There was a distinct lull in the conversation. Up at the other end of the counter the barman had spotted the helmet and was walking slowly back in our direction.
“This is pointless.” Jed spoke in a breathy whisper. “Nothing can bring him back. We’ve got to move on. All of us. It was a totally evil, disgraceful act. But revenge isn’t going to make anything better… let some good come out of it. Learn from it…”
“I did learn. Our whole family learned which side we were on. Your captain did a brilliant recruiting job for the Volunteers.”
The barman had reached where we were sitting.

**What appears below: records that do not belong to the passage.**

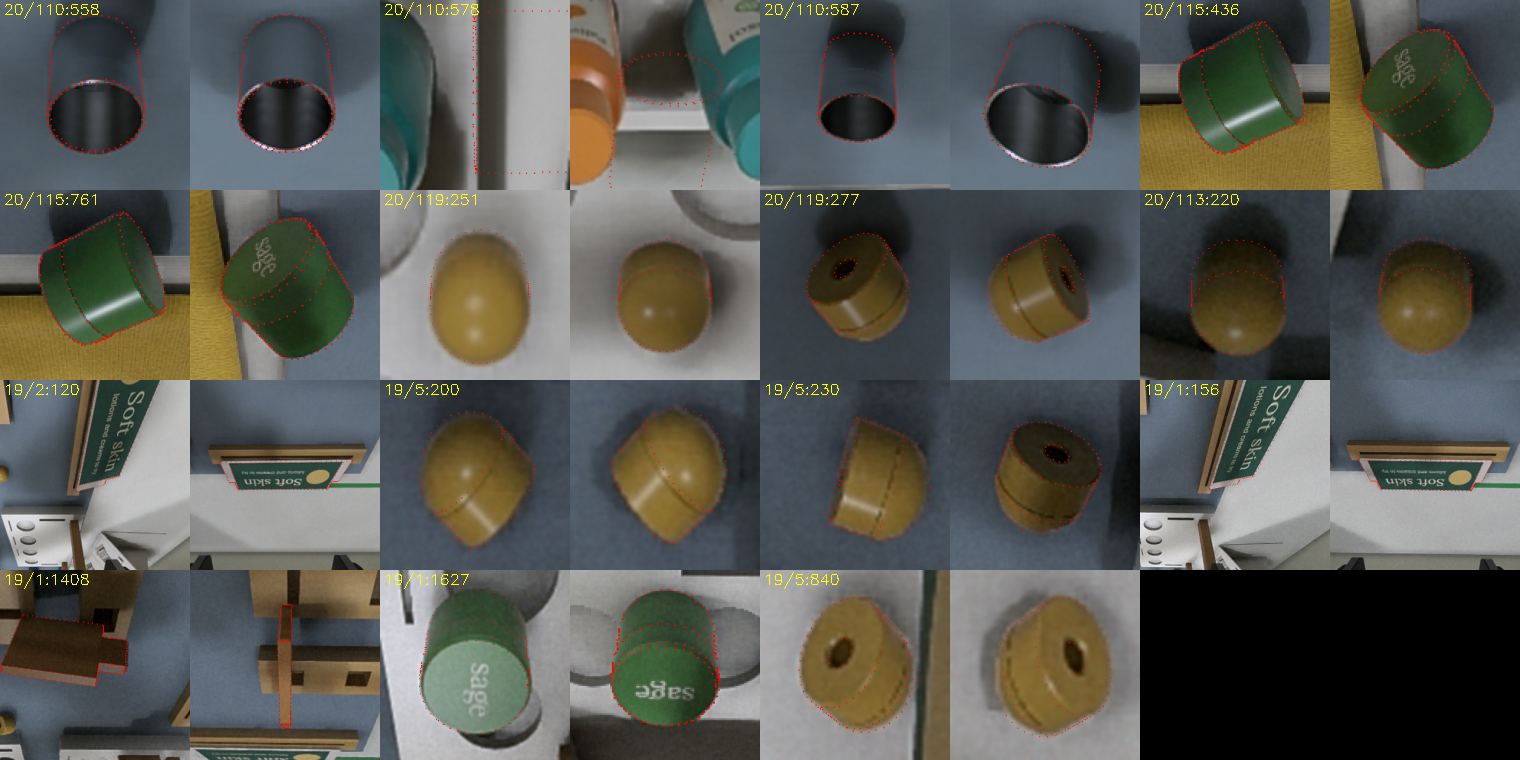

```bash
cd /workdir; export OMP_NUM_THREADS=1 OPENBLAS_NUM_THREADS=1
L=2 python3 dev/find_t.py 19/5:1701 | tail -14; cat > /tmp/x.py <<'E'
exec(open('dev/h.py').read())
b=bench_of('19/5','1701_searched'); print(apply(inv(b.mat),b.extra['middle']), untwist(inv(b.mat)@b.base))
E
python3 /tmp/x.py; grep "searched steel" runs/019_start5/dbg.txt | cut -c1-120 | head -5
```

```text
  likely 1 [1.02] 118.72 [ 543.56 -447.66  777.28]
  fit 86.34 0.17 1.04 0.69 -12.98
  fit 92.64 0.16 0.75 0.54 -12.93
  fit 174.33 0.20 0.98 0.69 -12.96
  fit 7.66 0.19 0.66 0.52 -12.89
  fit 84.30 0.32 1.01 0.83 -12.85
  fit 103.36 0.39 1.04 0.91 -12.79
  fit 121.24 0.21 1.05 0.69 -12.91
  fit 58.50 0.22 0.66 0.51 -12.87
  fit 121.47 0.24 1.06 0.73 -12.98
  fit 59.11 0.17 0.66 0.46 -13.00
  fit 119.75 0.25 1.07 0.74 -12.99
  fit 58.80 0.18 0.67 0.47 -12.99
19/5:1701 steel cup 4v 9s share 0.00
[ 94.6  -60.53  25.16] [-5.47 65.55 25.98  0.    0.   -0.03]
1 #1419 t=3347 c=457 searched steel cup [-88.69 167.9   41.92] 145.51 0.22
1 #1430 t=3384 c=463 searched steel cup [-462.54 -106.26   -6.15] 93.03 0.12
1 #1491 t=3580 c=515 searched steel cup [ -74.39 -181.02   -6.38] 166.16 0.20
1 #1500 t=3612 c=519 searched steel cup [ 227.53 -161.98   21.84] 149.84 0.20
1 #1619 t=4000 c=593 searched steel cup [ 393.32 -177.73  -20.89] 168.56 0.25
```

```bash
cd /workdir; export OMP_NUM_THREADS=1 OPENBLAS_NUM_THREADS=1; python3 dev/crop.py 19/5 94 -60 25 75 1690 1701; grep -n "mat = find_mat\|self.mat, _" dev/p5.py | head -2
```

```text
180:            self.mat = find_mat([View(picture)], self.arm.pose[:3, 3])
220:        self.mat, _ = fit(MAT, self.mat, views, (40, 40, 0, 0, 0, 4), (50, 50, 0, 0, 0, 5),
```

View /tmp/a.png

He lifted the helmet and grinned broadly. “Hey, Jed,” he said, “I remember the day you lost this!”
“So do I,” I told him, returning his grin.
The Cobra Patriot is a relatively noisy gun. I like that about it – it helps to clear the room in a situation like this. One shot was all it took. He slumped forward onto the counter and knocked over Jed’s beer.
“I’ll buy you another one some time,” I promised him. “But right now I have to go.”